Radio shock jocks slobbering daily over subjects that would make Lenny Bruce blush. Movies such as “There’s Something About Mary” and “Road Trip,” which, on the strength of comedian Tom Green’s mouse-on-the-tongue scene alone, could well go down in history as the “Citizen Kane” of summer teen-gross-out comedies. “Lad” magazines such as Maxim and FHM, featuring cleavage that brings to mind the effects of a catastrophic windstorm at the Macy’s Thanksgiving Day parade. Reality TV shows starring rampaging pets and surveillance footage of employees photocopying their privates and urinating on the boss’s furniture. The planned October launch of Alltrue Networks, a lowbrow Web site featuring “extreme, horrific and bizarre” video clips intended, like “The Man Show,” to attract 18- to 24-year-old men. “WWF Smackdown” and “The Jerry Springer Show,” which have become difficult to tell apart. Porn stars as celebrities. USA Network’s new late-night quiz show, “Strip Poker,” in which buffed young hunks and potential bikini-contest winners doff successive layers of their already-revealing attire.
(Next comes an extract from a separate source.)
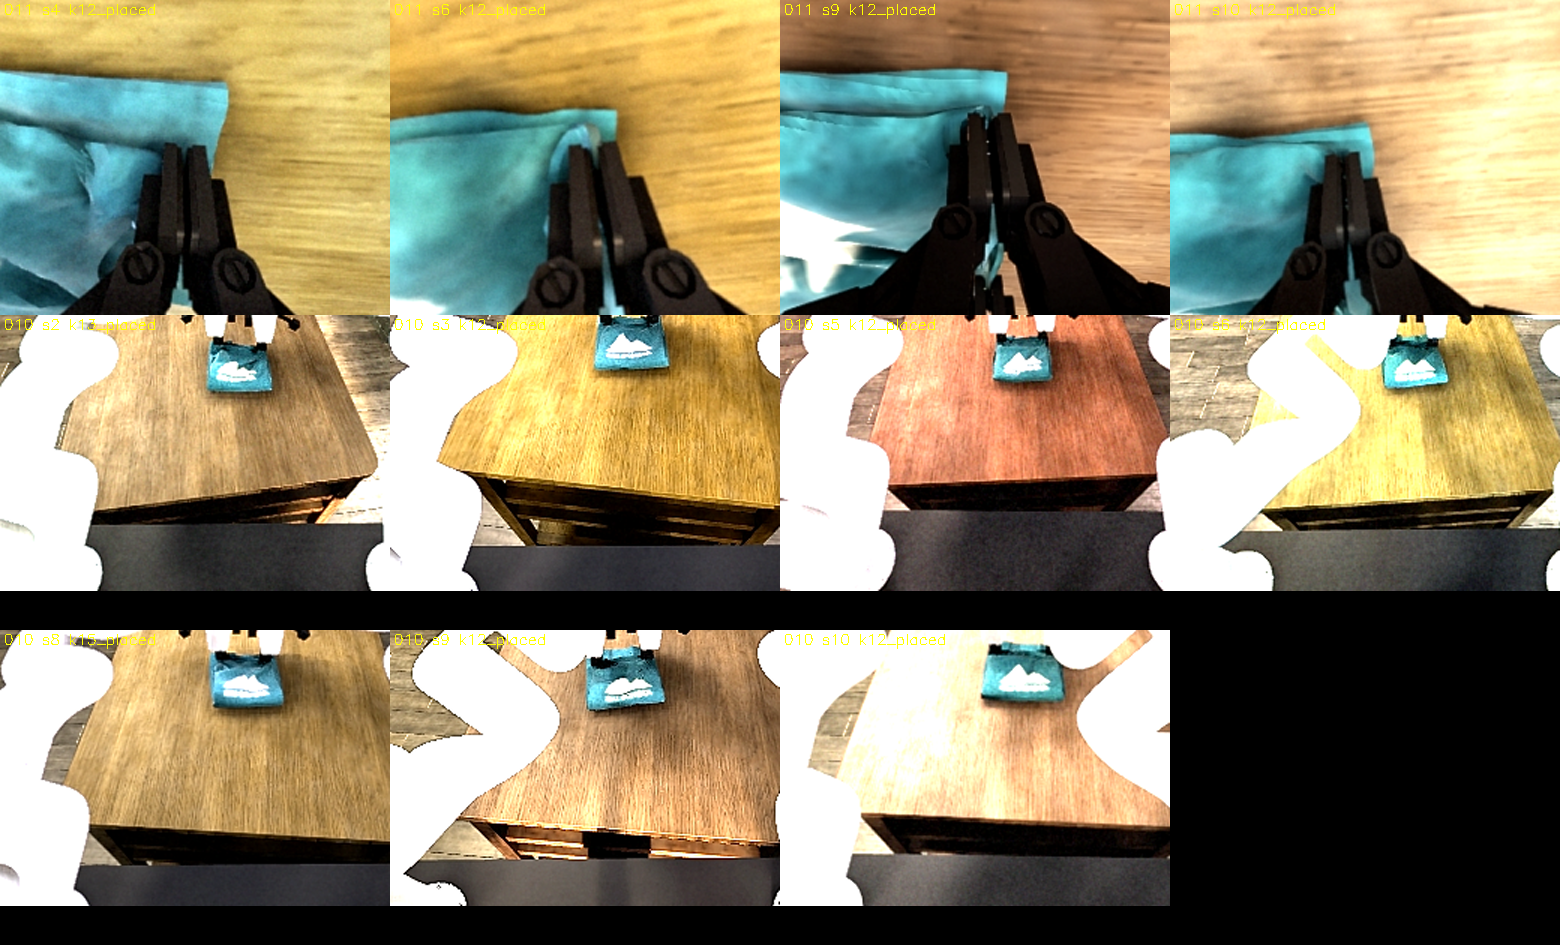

If you drove around L.A. this spring, you saw billboards depicting two radio hosts at urinals flanking ex-pro basketballer and recreational cross-dresser Dennis Rodman. The corresponding television ad has the pair marveling at the size of Rodman’s . . . NBA championship ring. If you shopped on Melrose Avenue around Easter, you could have commemorated the holiday with a candy Easter bunny hammered to a candy crucifix.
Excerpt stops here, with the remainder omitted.